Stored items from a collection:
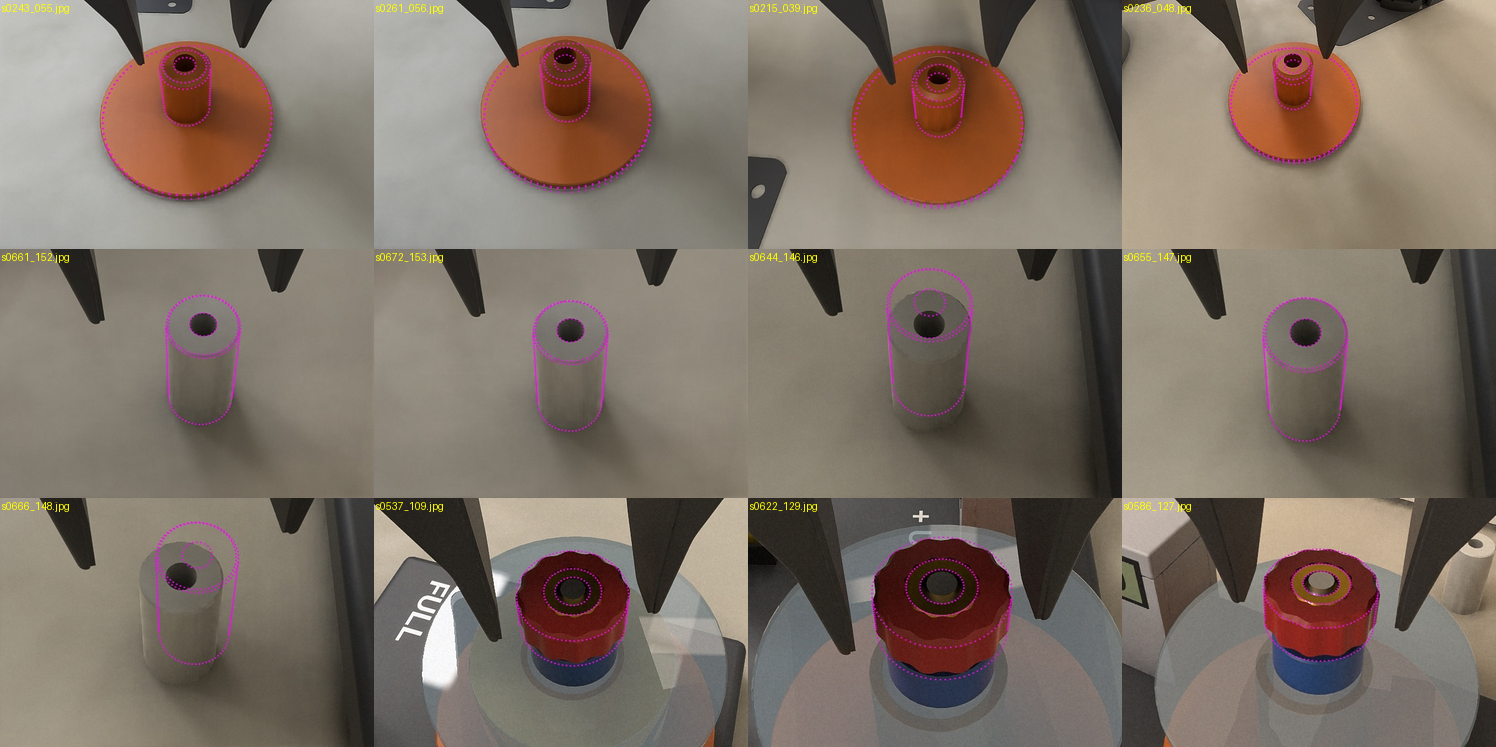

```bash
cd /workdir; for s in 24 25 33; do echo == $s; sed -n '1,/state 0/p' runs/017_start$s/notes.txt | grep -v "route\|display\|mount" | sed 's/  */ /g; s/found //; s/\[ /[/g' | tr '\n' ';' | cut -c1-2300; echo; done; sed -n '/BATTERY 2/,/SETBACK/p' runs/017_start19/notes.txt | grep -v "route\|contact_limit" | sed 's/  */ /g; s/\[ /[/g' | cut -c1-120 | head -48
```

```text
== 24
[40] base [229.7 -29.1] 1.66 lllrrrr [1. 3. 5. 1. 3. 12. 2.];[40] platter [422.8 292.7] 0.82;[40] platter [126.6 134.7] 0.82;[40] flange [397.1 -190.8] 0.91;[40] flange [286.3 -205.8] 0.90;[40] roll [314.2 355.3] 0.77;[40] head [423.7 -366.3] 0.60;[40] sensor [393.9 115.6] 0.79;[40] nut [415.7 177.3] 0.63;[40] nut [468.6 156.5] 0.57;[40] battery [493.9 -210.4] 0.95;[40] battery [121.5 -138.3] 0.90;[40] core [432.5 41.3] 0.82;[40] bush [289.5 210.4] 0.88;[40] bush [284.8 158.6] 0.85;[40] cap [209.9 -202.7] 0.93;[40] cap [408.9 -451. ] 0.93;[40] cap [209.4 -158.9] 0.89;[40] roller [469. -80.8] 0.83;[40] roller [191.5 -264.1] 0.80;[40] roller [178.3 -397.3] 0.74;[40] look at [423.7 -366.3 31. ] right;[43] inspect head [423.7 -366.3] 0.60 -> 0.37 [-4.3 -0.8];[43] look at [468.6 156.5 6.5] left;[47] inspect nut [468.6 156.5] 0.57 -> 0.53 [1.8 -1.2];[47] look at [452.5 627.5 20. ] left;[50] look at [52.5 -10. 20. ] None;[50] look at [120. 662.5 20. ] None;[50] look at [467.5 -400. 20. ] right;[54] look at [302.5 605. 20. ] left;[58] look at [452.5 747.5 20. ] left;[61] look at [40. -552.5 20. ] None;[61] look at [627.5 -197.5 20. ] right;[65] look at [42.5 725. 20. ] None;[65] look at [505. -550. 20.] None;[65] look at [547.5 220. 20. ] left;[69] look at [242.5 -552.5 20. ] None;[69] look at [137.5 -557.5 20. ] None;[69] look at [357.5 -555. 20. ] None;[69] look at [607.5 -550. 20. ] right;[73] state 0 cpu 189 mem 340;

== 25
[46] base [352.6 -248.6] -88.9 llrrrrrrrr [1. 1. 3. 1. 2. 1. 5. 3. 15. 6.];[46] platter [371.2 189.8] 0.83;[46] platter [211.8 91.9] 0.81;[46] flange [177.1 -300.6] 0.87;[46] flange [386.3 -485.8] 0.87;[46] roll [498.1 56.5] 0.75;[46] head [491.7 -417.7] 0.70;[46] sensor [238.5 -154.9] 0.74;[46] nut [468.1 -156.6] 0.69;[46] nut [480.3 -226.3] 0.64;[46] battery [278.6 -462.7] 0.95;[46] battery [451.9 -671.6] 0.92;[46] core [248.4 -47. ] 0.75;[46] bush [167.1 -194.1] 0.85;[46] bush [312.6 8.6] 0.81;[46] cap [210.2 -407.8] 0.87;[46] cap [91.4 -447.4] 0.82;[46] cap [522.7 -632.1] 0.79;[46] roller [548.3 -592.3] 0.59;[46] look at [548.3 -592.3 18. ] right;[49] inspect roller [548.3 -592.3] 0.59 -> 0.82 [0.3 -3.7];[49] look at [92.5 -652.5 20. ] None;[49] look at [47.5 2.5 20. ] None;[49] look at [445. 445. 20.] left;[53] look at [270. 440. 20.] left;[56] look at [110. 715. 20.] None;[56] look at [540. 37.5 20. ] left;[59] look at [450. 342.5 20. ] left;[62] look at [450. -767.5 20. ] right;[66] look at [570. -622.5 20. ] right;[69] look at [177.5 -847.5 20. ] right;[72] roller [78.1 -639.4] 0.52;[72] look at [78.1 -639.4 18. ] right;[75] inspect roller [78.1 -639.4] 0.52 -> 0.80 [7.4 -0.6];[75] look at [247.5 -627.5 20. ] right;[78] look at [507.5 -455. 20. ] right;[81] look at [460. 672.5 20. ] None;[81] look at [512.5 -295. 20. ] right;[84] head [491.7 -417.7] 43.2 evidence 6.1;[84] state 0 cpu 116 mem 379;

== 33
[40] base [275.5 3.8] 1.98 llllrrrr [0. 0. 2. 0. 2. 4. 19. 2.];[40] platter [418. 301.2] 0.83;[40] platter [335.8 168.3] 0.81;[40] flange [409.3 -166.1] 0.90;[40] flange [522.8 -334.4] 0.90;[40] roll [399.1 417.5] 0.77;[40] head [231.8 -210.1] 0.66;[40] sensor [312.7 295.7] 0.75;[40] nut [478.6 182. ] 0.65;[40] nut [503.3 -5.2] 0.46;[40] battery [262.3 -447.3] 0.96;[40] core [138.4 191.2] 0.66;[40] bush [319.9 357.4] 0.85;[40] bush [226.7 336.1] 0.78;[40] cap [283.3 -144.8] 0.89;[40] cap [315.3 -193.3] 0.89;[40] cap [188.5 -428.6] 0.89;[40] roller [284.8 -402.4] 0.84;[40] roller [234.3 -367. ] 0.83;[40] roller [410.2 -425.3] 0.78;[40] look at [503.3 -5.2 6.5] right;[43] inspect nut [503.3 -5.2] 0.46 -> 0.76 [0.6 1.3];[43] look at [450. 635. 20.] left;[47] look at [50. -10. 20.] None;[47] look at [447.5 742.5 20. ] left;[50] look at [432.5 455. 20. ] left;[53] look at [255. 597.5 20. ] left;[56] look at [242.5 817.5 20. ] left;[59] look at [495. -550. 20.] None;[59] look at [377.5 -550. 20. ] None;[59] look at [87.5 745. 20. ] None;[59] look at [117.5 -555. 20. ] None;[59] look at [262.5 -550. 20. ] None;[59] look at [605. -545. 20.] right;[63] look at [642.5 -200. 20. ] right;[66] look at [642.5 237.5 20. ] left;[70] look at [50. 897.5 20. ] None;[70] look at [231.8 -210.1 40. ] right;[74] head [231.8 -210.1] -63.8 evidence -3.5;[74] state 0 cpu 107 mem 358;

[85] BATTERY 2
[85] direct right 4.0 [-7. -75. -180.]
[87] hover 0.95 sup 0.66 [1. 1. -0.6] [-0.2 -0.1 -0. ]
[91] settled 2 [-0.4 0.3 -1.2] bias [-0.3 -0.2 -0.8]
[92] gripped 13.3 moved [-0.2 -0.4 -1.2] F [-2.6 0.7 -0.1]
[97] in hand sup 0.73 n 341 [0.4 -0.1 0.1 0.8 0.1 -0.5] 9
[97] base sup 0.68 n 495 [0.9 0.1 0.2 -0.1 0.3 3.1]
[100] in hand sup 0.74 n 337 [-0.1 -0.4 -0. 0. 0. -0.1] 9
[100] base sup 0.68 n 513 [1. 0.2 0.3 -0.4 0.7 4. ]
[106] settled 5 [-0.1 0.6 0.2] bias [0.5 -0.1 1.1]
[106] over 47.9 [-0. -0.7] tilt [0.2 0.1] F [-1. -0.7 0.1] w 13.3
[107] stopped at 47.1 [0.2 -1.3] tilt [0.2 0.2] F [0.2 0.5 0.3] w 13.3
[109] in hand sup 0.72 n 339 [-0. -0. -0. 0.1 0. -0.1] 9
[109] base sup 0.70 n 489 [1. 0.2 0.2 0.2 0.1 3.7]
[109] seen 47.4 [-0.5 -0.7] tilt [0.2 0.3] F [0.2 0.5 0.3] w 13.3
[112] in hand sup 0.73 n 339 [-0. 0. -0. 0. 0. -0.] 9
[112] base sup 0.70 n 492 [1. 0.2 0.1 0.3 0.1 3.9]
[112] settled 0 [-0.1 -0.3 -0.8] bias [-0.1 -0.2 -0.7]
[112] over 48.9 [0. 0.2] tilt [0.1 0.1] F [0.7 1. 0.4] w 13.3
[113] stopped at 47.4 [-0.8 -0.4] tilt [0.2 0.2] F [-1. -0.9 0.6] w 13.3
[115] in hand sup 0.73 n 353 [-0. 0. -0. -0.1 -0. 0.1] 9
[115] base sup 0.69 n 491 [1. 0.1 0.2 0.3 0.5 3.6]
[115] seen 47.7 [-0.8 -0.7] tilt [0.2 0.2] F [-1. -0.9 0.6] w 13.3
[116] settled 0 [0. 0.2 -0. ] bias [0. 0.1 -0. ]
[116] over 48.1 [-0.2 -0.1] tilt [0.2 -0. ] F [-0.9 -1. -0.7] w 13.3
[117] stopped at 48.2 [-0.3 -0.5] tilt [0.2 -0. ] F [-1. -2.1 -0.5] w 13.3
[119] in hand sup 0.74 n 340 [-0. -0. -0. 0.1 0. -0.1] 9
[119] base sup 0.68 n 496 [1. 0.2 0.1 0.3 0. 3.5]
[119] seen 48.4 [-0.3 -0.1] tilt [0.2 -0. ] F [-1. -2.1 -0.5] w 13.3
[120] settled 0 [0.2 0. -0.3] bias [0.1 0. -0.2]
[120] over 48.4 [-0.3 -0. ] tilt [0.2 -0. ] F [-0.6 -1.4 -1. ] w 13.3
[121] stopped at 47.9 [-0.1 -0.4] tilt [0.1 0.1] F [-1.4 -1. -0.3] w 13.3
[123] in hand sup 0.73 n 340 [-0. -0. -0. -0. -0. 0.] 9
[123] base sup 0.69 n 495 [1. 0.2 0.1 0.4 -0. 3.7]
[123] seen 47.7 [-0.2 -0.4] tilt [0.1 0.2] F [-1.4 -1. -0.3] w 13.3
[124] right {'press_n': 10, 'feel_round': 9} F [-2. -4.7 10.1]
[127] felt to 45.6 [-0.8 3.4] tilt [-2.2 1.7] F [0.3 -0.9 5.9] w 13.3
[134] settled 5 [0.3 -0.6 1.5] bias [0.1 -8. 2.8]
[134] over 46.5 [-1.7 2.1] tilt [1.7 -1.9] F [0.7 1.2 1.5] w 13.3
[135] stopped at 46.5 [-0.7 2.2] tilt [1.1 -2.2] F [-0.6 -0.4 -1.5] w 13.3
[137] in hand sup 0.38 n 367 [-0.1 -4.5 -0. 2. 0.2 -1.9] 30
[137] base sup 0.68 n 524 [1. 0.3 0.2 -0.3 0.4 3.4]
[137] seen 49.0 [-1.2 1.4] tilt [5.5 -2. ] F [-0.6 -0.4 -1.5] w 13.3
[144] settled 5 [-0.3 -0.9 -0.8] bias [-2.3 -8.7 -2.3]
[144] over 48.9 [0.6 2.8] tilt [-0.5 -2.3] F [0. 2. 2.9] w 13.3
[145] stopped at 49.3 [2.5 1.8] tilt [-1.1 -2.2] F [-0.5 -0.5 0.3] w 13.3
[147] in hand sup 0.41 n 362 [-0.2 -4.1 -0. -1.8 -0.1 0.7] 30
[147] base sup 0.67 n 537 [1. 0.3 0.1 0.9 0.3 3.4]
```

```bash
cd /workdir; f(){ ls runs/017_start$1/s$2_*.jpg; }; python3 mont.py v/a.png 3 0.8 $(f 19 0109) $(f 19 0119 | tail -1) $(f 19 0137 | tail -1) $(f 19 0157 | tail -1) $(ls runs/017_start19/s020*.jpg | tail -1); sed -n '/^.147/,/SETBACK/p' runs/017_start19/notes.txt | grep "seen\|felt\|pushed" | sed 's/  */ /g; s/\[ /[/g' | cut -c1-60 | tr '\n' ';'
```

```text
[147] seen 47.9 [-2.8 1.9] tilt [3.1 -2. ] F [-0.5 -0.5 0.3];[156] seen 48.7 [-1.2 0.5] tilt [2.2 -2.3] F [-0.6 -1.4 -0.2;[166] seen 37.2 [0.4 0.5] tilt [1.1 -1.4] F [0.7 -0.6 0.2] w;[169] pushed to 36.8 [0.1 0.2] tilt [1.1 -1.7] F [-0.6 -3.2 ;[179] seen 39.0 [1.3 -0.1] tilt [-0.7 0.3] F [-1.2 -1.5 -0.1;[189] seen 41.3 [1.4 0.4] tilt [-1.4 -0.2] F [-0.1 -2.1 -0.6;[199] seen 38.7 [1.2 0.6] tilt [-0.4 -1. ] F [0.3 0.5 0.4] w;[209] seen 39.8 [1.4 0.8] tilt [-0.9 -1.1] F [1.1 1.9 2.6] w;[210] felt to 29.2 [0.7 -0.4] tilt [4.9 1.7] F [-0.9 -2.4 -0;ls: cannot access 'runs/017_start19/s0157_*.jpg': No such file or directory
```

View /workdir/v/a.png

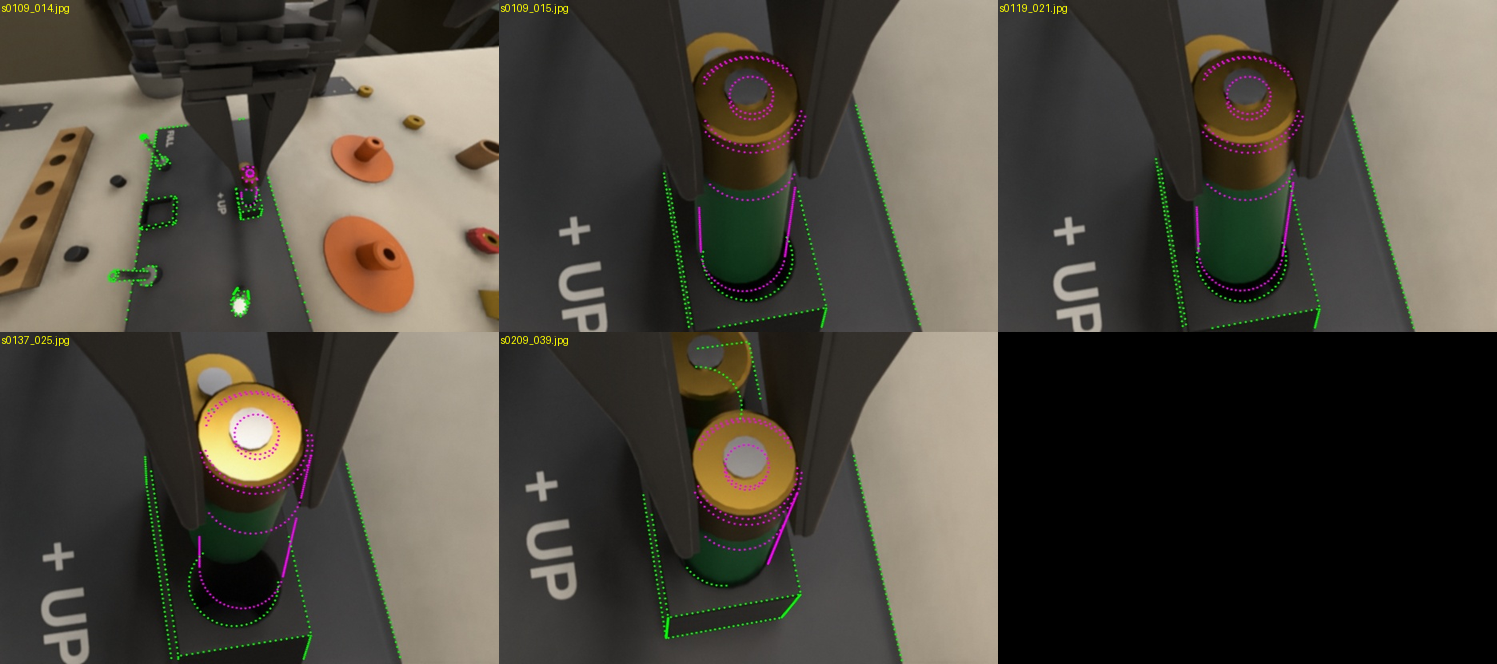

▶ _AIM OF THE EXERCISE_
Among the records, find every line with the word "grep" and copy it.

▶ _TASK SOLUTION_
cd /workdir; for s in 24 25 33; do echo == $s; sed -n '1,/state 0/p' runs/017_start$s/notes.txt | grep -v "route\|display\|mount" | sed 's/  */ /g; s/found //; s/\[ /[/g' | tr '\n' ';' | cut -c1-2300; echo; done; sed -n '/BATTERY 2/,/SETBACK/p' runs/017_start19/notes.txt | grep -v "route\|contact_limit" | sed 's/  */ /g; s/\[ /[/g' | cut -c1-120 | head -48
cd /workdir; f(){ ls runs/017_start$1/s$2_*.jpg; }; python3 mont.py v/a.png 3 0.8 $(f 19 0109) $(f 19 0119 | tail -1) $(f 19 0137 | tail -1) $(f 19 0157 | tail -1) $(ls runs/017_start19/s020*.jpg | tail -1); sed -n '/^.147/,/SETBACK/p' runs/017_start19/notes.txt | grep "seen\|felt\|pushed" | sed 's/  */ /g; s/\[ /[/g' | cut -c1-60 | tr '\n' ';'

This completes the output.